И приезжает тот поместник на государев смотр, а там любой пищик, на него глядя, зубы скалит, и срамят его бояре да думные дьяки и лают, а то и бьют на виду у иных многих. Сам я не однорядь зрел: сидит такой воин на кляче, в латаном тягилее, с дедовским мечом на бедре, а боярин, что смотр учиняет, кулаками перед носом его машет, бородою трясет, смотрит зверообразно и орет: «Заворовался, тать! Захребетником в деревеньке сидишь!
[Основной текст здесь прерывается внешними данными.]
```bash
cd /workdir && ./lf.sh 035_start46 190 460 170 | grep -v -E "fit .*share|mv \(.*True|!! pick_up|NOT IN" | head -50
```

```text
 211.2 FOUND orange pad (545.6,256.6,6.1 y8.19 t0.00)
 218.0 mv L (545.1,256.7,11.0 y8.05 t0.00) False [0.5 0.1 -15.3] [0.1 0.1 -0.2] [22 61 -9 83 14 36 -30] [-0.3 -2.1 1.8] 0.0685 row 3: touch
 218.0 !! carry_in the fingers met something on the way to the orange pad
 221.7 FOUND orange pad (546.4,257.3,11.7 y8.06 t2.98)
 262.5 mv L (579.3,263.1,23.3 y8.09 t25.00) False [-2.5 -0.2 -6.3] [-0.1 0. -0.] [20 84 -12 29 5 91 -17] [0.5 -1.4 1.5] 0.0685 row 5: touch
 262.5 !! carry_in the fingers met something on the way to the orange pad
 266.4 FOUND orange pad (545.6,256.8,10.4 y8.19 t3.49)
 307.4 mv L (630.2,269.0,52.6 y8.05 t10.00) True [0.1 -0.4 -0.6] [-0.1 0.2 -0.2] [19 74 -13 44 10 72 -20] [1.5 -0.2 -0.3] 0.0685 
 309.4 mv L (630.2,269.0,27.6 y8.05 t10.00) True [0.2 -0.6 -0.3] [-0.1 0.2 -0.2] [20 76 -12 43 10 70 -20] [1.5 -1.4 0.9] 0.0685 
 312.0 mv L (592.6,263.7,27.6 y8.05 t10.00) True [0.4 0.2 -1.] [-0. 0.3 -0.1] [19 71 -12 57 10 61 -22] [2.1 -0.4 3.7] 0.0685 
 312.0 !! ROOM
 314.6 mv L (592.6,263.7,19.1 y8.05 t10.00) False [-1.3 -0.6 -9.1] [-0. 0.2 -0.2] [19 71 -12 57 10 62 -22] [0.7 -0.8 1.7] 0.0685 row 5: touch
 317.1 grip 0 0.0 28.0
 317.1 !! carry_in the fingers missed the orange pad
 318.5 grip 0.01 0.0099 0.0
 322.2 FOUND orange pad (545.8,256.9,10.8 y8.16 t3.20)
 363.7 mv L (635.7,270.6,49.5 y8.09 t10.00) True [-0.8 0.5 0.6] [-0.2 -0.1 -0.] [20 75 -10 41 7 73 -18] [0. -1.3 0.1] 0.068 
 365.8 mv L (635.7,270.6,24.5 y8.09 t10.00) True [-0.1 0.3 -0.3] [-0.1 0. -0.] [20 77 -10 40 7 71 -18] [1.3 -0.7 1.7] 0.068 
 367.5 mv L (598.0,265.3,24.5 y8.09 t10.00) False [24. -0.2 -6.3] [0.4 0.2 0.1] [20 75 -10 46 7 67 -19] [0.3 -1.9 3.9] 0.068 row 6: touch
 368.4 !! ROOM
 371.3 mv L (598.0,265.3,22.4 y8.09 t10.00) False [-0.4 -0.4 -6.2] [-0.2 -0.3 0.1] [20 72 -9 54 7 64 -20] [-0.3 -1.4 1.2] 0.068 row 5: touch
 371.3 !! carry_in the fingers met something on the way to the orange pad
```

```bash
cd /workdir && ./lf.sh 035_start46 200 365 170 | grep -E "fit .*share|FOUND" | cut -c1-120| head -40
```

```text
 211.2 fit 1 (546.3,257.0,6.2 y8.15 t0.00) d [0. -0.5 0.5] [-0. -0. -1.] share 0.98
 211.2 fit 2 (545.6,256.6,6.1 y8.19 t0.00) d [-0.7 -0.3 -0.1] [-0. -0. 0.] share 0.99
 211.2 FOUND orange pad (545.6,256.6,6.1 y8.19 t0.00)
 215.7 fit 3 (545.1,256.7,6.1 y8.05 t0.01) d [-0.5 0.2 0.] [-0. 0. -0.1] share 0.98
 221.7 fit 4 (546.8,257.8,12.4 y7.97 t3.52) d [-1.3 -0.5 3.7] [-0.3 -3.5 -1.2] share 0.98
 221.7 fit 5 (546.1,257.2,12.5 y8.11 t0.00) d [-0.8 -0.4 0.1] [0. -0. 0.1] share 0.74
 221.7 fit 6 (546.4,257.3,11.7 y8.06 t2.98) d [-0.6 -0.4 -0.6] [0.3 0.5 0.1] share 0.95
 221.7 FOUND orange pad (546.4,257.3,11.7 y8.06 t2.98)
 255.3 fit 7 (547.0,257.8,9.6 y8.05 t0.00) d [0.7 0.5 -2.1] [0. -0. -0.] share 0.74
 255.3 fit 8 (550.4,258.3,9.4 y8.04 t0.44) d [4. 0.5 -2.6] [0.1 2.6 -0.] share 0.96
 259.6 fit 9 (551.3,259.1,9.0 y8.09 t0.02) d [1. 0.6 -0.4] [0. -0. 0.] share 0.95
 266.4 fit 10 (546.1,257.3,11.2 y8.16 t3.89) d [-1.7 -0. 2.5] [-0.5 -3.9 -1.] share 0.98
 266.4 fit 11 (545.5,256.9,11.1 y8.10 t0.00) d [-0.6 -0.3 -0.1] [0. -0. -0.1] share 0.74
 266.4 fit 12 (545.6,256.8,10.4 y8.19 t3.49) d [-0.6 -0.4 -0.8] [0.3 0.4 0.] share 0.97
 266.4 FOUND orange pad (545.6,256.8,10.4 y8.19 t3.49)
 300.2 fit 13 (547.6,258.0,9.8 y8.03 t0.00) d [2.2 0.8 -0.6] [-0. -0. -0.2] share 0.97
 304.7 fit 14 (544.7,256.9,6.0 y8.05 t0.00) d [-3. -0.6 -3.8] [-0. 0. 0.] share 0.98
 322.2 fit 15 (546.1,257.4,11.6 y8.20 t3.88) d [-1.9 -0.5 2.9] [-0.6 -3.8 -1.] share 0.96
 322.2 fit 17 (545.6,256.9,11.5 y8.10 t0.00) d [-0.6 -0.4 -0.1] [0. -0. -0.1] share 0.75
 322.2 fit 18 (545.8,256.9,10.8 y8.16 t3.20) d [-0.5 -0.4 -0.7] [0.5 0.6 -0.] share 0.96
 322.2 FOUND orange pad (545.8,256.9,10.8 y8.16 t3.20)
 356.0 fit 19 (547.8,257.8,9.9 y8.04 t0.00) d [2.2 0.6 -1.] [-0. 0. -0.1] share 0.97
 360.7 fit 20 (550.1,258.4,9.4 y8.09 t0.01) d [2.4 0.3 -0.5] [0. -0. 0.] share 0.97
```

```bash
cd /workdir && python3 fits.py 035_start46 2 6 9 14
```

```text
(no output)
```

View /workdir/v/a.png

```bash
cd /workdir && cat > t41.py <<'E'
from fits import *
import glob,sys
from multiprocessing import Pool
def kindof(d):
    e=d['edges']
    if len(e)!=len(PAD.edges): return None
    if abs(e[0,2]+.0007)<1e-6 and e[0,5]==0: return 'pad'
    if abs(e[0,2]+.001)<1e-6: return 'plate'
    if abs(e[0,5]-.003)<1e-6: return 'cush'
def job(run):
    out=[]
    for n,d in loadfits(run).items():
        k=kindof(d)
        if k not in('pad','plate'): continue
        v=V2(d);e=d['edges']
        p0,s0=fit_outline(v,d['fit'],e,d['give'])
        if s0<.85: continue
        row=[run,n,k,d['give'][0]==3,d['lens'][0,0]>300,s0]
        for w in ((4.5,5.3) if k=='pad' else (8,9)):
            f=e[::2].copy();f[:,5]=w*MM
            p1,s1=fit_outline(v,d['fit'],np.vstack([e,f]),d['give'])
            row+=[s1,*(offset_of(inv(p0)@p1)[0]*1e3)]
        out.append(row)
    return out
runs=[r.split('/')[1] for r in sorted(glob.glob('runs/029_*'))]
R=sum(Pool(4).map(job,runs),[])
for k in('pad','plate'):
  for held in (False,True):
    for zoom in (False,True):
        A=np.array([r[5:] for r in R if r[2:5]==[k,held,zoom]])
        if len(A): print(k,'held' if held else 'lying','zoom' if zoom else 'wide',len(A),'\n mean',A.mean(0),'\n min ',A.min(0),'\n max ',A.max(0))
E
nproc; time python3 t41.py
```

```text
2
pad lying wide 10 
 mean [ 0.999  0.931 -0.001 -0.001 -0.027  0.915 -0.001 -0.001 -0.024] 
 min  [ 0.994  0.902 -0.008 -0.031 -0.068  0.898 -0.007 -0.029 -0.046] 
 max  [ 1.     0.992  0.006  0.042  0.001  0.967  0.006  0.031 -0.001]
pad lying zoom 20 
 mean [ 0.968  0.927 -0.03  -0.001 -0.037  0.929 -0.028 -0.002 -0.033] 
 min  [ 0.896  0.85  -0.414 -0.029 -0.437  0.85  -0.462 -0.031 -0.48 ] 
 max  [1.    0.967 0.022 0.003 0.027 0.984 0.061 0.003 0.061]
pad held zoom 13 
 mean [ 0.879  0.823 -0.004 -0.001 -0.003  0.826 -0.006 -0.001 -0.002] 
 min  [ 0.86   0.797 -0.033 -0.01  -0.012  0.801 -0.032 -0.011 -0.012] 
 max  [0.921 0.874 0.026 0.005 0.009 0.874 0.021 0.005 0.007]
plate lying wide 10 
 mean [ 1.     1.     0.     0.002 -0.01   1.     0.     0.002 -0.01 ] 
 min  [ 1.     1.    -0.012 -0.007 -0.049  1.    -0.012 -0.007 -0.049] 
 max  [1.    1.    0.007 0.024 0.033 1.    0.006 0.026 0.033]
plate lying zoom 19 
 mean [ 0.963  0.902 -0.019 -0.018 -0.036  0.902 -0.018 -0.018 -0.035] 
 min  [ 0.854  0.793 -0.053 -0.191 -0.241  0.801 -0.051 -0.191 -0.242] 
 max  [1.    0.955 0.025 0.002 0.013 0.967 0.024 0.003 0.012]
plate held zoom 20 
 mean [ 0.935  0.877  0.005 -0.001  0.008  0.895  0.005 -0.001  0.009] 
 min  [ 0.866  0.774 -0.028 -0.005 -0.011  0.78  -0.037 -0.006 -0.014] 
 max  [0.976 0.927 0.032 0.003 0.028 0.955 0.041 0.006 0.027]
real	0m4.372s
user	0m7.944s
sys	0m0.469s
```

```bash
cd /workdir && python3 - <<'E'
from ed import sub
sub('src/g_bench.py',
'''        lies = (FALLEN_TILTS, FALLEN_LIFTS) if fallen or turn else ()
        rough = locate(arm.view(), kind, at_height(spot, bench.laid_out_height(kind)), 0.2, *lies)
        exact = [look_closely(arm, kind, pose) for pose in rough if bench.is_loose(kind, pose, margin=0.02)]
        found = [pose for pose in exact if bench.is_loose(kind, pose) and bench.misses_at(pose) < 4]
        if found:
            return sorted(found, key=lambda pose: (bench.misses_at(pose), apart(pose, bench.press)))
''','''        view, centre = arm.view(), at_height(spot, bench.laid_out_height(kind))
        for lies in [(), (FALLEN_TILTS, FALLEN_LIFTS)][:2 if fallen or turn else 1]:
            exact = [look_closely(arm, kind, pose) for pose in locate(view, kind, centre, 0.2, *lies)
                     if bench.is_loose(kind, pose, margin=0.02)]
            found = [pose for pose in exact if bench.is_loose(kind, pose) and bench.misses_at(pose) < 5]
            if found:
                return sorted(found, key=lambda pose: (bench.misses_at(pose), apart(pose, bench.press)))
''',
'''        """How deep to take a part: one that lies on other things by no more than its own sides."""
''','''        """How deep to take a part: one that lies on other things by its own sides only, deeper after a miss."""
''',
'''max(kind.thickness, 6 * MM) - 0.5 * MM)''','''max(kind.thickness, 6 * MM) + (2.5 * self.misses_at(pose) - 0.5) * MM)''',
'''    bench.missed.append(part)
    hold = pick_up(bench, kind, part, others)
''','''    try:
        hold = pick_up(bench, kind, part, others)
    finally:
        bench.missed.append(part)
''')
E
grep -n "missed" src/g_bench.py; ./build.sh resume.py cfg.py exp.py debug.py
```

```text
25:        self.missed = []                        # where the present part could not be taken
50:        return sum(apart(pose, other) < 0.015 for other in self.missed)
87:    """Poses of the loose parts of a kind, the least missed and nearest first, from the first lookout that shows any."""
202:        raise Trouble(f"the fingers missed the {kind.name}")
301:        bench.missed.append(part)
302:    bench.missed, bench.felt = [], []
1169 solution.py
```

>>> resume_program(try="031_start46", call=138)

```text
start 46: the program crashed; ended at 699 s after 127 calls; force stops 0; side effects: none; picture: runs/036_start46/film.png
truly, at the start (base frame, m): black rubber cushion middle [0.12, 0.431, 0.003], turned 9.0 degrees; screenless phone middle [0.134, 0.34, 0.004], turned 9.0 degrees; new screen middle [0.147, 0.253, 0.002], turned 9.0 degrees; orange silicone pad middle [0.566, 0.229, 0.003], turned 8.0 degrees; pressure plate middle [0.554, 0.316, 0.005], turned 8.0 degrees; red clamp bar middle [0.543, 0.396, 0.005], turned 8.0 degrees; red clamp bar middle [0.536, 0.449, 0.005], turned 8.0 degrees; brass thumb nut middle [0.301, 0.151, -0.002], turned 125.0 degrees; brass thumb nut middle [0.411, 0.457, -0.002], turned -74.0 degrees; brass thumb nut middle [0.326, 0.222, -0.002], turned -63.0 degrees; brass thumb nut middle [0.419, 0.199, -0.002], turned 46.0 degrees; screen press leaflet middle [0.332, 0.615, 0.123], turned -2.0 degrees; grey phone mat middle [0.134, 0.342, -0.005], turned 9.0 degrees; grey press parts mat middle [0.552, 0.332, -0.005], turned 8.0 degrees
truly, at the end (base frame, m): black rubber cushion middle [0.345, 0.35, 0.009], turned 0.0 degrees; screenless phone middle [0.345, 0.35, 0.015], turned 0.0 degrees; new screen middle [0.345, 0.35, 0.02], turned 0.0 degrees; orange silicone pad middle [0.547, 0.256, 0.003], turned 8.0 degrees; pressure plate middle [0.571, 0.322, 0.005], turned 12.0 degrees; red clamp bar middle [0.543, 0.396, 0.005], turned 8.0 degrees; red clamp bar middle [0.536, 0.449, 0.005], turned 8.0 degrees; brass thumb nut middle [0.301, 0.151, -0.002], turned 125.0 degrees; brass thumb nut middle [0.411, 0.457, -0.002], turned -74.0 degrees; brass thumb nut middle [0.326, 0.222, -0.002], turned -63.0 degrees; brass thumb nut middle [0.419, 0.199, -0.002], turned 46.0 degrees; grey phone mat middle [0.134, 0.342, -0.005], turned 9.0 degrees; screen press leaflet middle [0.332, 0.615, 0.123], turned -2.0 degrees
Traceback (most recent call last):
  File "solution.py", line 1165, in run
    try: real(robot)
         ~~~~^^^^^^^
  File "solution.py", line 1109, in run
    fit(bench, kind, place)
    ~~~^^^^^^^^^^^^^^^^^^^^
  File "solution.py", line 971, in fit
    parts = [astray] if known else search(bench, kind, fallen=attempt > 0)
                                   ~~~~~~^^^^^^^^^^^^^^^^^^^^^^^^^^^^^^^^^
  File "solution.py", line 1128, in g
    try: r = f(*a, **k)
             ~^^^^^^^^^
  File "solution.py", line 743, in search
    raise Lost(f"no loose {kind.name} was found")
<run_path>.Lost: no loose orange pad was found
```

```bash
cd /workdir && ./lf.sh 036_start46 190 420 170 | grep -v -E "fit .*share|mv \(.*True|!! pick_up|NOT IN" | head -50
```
Государевой службы не блюдешь! Бражничаешь да ерничаешь, сучий сын!» А передохнув, пужать начинает: «Собью тебя, вора, со двора, иного — доброго человека — на землицу твою посажу, а тебя в яму метну, покуда протори государю не выправишь!»
И сползает поместник с коня, бухается боярину в ноги: «Не погуби, государь, не вели казнить, вели миловать! Вот те крест святой, приеду вдругорядь в кольчуге и с самопалом и на коне добром».
Уезжает со смотра поместник, а каково на сердце у него? Каково на душе? Живым бы того боярина сжевал и собакам на прокорм выплюнул.
— Ох, бедный поместник, ох, несчастный, — скоморошничал Вертунёнок. А вернется в деревеньку — семь шкур с мужиков спустит, а к следующему смотру явится и конно и оружно.
Тимоша все слышал, но сказанное Вергунёнком как бы мимо ушей пропускал.
— Ты дале слушай, Иван, — досадливо морщась, продолжал Анкудинов.
— А возьми пищиков да подьячих, да ярыжек, да иных малых приказных людей, что по всему царству сидят.
— Как пауки сидят, — перебивал его Вергунёнок. Тимоша отмахивался:
— Много ли подьячих видал? Пошто говоришь непотребное, всех! — подравнивая под одного-двух кровопивцев? Грабят и приказных людей большие государевы люди — бояре да думные дьяки, да скольничьи. И даже более того скажу: есть и среди ближних царю людей некоторые недовольные: иные себя обделенными считают, другим не в честь места дадены, третьи — немецкие государства почитают порядочными против нашей бестолочи да сумятицы, и из-за того и Думу и самого царя полагают не способными государственные дела править.